La fugacidad de la nota periodística que da cuenta de la captura de Javier Duarte sólo se continúa a partir del gesto que le sirve a la imagen humorística y que en sí misma es aceptación, de lo que hay detrás, de lo que esconde el personaje.
Así como ese hecho y el resto de la infinidad de información, ésta siempre termina por superarnos, no importando su magnitud.
Esta vorágine de información nos abruma y al mismo tiempo abrumamos, al repetirla.
Repartimos información a tal velocidad que parecemos locos –intentado leerlo todo, informándonos, compartiéndola, llenándonos de imágenes y palabras pero sin detenernos a pensar en qué fue todo ese bombardeo al que hemos sido sujetos en el día.
Quedamos girando sobre nosotros, con la única intención de cerrar los ojos.
A veces hay que escribir muchas palabras para evitar ir al grano, porque existe lo políticamente correcto, porque las sensibilidades, porque no es buen momento, porque no es conveniente, porque atenta contra nuestros intereses profesionales, etcétera: la información siempre sigue una línea que se alimenta de todo lo anterior y, por supuesto, más cosas.
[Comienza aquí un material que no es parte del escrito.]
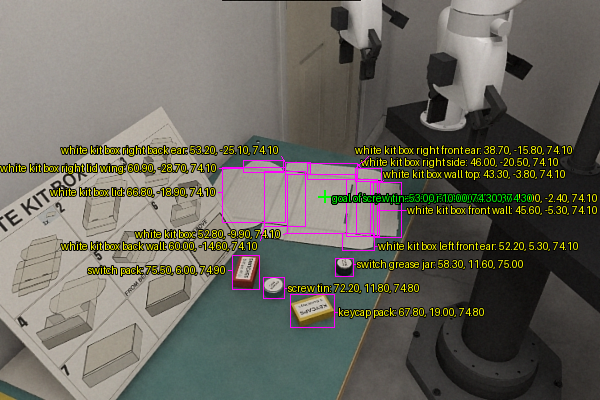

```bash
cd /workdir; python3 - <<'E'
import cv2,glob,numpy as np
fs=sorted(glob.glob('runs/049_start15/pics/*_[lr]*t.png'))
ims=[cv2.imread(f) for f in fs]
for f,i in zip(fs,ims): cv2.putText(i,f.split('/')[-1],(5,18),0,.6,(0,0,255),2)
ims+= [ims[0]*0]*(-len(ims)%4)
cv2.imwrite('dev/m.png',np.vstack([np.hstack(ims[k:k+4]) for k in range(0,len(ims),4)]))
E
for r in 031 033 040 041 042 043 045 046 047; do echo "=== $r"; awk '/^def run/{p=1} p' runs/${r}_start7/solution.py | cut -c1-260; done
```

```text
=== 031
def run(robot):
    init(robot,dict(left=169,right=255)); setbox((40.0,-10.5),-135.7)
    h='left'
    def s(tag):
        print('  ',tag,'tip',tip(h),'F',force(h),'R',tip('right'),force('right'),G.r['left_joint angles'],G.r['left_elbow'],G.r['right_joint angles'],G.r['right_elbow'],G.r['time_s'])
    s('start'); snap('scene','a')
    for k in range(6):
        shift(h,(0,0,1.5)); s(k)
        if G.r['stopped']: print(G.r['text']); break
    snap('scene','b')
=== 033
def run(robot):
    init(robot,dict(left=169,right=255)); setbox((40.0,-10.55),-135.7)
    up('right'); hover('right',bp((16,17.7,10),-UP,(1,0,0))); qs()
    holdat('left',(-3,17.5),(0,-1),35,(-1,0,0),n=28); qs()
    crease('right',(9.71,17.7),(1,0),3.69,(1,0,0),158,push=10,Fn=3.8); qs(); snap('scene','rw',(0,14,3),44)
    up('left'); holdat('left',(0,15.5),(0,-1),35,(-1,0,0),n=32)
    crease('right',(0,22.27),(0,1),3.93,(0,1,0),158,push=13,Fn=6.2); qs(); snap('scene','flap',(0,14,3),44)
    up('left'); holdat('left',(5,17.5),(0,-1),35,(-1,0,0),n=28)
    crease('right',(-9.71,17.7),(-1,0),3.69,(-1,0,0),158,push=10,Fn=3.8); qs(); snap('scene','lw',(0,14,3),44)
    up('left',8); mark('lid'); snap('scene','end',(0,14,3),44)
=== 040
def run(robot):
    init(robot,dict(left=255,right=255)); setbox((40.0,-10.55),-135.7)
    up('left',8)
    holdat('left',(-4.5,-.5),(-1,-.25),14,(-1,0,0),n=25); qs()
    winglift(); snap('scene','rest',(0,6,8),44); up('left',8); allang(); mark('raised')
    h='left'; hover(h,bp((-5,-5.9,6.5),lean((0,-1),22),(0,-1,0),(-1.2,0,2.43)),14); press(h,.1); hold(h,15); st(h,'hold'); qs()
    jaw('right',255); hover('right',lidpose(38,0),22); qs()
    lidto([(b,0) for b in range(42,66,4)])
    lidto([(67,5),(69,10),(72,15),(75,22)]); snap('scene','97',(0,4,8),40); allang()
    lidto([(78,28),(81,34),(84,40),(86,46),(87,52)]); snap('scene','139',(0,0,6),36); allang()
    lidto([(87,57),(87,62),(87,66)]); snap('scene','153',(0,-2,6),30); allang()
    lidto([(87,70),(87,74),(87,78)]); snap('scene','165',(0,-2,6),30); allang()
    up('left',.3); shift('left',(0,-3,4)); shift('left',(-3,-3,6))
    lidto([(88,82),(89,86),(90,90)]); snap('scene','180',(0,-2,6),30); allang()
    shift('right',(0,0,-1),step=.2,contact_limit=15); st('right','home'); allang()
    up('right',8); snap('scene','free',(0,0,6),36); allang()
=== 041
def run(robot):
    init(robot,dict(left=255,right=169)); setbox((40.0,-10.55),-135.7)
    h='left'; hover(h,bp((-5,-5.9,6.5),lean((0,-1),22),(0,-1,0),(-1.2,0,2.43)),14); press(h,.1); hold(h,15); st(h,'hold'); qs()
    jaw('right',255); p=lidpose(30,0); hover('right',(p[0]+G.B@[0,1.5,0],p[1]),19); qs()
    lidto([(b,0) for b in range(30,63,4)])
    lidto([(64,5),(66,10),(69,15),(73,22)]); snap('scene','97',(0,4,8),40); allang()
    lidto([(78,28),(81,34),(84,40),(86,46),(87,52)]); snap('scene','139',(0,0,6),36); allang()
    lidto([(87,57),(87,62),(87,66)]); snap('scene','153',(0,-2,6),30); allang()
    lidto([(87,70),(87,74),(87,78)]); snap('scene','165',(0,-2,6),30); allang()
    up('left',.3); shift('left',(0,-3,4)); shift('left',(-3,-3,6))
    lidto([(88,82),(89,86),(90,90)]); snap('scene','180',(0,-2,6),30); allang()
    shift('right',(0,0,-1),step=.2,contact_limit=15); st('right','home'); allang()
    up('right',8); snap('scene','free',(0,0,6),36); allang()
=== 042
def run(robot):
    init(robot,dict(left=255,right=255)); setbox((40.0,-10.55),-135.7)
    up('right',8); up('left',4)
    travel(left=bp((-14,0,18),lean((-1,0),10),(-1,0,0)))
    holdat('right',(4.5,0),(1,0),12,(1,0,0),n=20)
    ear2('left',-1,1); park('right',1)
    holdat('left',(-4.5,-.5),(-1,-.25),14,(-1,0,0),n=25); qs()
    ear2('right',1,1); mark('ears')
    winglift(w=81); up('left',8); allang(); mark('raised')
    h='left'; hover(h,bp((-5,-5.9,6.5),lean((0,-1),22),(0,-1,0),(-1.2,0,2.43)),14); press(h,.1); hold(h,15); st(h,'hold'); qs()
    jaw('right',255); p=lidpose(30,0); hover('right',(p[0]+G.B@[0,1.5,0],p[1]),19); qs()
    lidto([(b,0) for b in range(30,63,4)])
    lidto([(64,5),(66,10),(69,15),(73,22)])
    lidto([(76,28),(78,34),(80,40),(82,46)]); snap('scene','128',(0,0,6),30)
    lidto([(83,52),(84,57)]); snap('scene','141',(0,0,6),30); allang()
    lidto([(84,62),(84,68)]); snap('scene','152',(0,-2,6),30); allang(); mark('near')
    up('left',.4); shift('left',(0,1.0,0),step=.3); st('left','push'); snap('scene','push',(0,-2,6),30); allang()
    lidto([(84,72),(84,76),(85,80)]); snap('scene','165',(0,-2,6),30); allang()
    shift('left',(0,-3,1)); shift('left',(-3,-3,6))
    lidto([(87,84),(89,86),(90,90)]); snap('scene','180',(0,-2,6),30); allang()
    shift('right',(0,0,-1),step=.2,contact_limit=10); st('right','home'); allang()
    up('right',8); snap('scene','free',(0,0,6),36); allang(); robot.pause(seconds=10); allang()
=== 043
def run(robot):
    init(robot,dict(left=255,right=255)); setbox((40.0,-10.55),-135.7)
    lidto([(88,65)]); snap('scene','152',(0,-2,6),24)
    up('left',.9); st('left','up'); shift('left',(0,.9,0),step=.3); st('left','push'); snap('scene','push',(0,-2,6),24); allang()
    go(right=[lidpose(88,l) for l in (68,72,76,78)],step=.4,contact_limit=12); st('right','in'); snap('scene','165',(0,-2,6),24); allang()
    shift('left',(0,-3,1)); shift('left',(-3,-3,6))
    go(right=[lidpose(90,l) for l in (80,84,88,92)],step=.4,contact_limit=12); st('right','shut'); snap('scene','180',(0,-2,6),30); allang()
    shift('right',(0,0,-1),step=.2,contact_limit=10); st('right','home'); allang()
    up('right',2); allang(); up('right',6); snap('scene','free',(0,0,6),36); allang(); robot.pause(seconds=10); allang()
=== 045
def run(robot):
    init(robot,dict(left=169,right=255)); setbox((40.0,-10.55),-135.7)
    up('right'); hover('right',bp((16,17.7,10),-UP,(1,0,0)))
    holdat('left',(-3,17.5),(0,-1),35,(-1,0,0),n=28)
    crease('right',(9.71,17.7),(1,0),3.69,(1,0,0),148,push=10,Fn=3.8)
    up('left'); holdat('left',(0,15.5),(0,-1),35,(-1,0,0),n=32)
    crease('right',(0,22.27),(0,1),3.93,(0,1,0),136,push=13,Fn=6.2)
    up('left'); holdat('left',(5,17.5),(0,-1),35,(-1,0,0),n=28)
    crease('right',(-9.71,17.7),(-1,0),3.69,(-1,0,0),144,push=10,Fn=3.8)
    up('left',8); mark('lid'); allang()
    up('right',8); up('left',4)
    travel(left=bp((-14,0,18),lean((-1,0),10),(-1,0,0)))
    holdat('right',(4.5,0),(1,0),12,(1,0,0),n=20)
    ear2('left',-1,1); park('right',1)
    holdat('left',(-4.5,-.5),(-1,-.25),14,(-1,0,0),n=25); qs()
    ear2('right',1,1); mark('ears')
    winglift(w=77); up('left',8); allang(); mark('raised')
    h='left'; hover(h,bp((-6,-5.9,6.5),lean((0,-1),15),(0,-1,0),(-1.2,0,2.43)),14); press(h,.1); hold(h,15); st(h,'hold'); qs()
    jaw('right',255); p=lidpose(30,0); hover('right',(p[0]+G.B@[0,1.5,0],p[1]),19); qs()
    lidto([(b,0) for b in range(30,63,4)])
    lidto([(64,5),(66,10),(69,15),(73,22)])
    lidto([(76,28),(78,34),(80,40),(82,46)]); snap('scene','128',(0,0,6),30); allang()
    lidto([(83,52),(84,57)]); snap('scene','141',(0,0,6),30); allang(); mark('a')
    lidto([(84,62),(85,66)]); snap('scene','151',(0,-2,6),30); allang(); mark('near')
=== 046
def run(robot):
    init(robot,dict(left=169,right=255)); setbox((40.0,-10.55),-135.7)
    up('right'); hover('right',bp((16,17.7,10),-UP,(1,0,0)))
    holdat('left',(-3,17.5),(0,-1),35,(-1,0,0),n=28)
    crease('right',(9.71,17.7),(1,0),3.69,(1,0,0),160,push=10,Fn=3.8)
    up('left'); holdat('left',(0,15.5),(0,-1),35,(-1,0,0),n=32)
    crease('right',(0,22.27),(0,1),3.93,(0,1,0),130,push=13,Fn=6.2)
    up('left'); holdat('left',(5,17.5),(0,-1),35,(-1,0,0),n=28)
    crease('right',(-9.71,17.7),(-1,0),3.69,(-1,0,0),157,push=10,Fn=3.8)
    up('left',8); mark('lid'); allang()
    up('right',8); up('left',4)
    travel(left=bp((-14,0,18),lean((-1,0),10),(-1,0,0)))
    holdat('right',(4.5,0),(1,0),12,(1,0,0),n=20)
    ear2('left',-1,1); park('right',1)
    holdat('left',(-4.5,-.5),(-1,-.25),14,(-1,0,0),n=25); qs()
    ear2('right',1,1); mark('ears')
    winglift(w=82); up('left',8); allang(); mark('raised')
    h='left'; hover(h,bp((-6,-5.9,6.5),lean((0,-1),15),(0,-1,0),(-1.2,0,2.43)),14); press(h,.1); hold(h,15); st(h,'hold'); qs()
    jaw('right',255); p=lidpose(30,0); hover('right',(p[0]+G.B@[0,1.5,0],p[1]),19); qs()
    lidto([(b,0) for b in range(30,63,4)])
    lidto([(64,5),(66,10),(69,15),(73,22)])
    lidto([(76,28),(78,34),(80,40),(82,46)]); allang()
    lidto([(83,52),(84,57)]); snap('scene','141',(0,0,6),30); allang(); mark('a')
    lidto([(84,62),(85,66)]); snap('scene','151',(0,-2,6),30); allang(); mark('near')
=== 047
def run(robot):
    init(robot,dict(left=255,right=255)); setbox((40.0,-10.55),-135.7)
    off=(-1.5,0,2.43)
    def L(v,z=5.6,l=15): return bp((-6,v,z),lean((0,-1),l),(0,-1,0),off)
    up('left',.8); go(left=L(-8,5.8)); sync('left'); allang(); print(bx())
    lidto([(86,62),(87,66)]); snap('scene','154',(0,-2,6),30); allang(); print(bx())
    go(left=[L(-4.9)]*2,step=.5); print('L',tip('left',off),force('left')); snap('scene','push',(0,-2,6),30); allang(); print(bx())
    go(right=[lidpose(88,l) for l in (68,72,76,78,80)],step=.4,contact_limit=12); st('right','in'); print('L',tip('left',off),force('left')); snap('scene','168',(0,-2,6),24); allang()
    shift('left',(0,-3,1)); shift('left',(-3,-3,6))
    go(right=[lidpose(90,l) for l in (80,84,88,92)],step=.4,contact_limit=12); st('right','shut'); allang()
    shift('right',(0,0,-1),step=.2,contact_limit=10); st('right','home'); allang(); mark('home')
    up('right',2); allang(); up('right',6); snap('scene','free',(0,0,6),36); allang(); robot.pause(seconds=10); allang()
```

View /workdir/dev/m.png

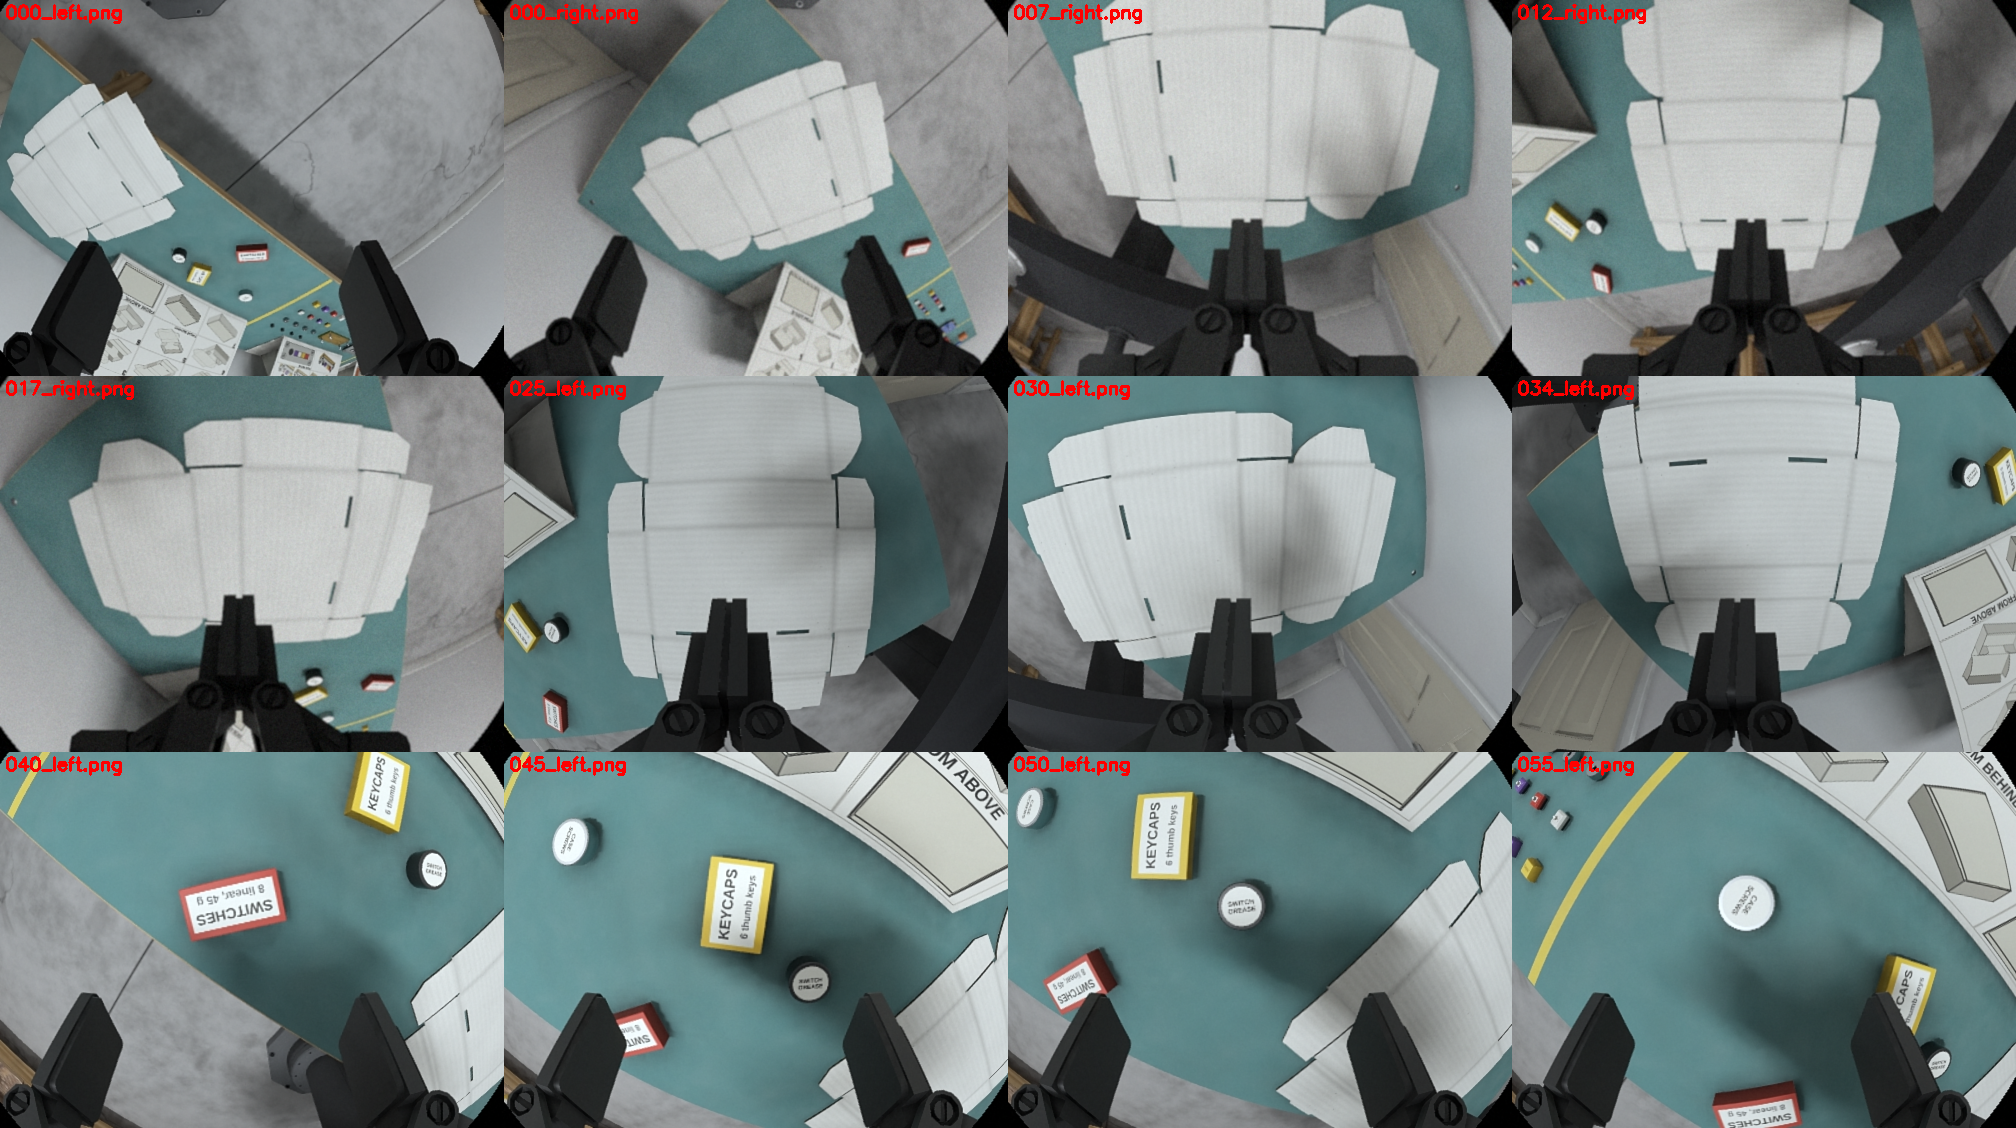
Toda información que recibimos viene antecedida por una serie de elementos que la deforman –no necesariamente buscando un fin corruptor; es decir, tal transformación del contenido inicia en la propia redacción, por ejemplo-, y a su vez, la guían a otro destino, que muchas veces difiere de la intención primaria del contenido en cuestión.
Es cierto, cualquier cosa nos modifica en todos los instantes de nuestra vida.
La pureza de la palabra no existe sino en la poesía misma que contiene, y ésta siempre está allá, lejos, más allá del hombre; sin embargo, debemos preguntarnos si esta gran cantidad de contenidos con los que se nos bombardea a diario y que alimentan el negocio por el negocio –de la información- está resultando contraproducente para afrontar los problemas que nos aquejan.
Es decir, la sobreinformación a la que estamos sujetos no solo nos está abrumando de tal modo que preferimos no escuchar nada más, sino que de alguna manera está modificando nuestros juicios y opiniones con relación a temas importantes: están siendo más superficiales (con respuestas emocionales y simples) y menos comprometidas (respondo y me voy a hacer otras cosas).
Preferimos dejarles los cuestionamientos a otros, a los “expertos” que inundan los medios de comunicación.
Preferimos la simpleza de la confrontación –esto puede verse en los comentarios enconados dejados en las notas periodísticas publicadas en redes sociales- a la conversación, porque para dialogar hay que llegar con algo y con tiempo y nosotros ya no tenemos tiempo ni elementos con los cuales discutir, porque esa tarea y responsabilidad de aprendizaje se la hemos dejado a otros: opinólogos, expertos, analistas, intelectuales y demás.
Todo, al estar mecanizado, aunado a la rapidez de la información y al contexto social, nos reduce a ser partícipes únicamente de lo que nos incumbe: nuestro oficio u profesión, a lo que sabemos o creemos conocer más o menos bien -el entorno nos excluye de sí mismo.
De pronto, ya no creemos en nuestras opiniones porque las intuimos débiles y puede que sea así, pero por qué: porque nos faltó tiempo. Para cuando queremos recuperar la nota y alimentarnos de ésta, de pronto caemos en cuenta de que ya no está donde la dejamos, ha quedado demasiado atrás para pensarla y registrarla.
Es por esta razón que no nos queda sino reaccionar rápidamente al titular de la información (como lo dije antes), al primer párrafo de la nota y a lo que sigue y después a lo que sigue, y siempre es lo que viene, y eso que se aproxima creemos que es lo más importante; y esto llega y ya no interesa porque viene algo más.
Y como citó Oliver Sacks en su libro El hombre que confundió a su mujer con un sombrero: “todos somos exiliados de nuestro pasado”. Yo me pregunto ¿quiénes están interesados en que olvidemos, en que dejemos atrás el pasado inmediato, en no tener tiempo para pensar la información?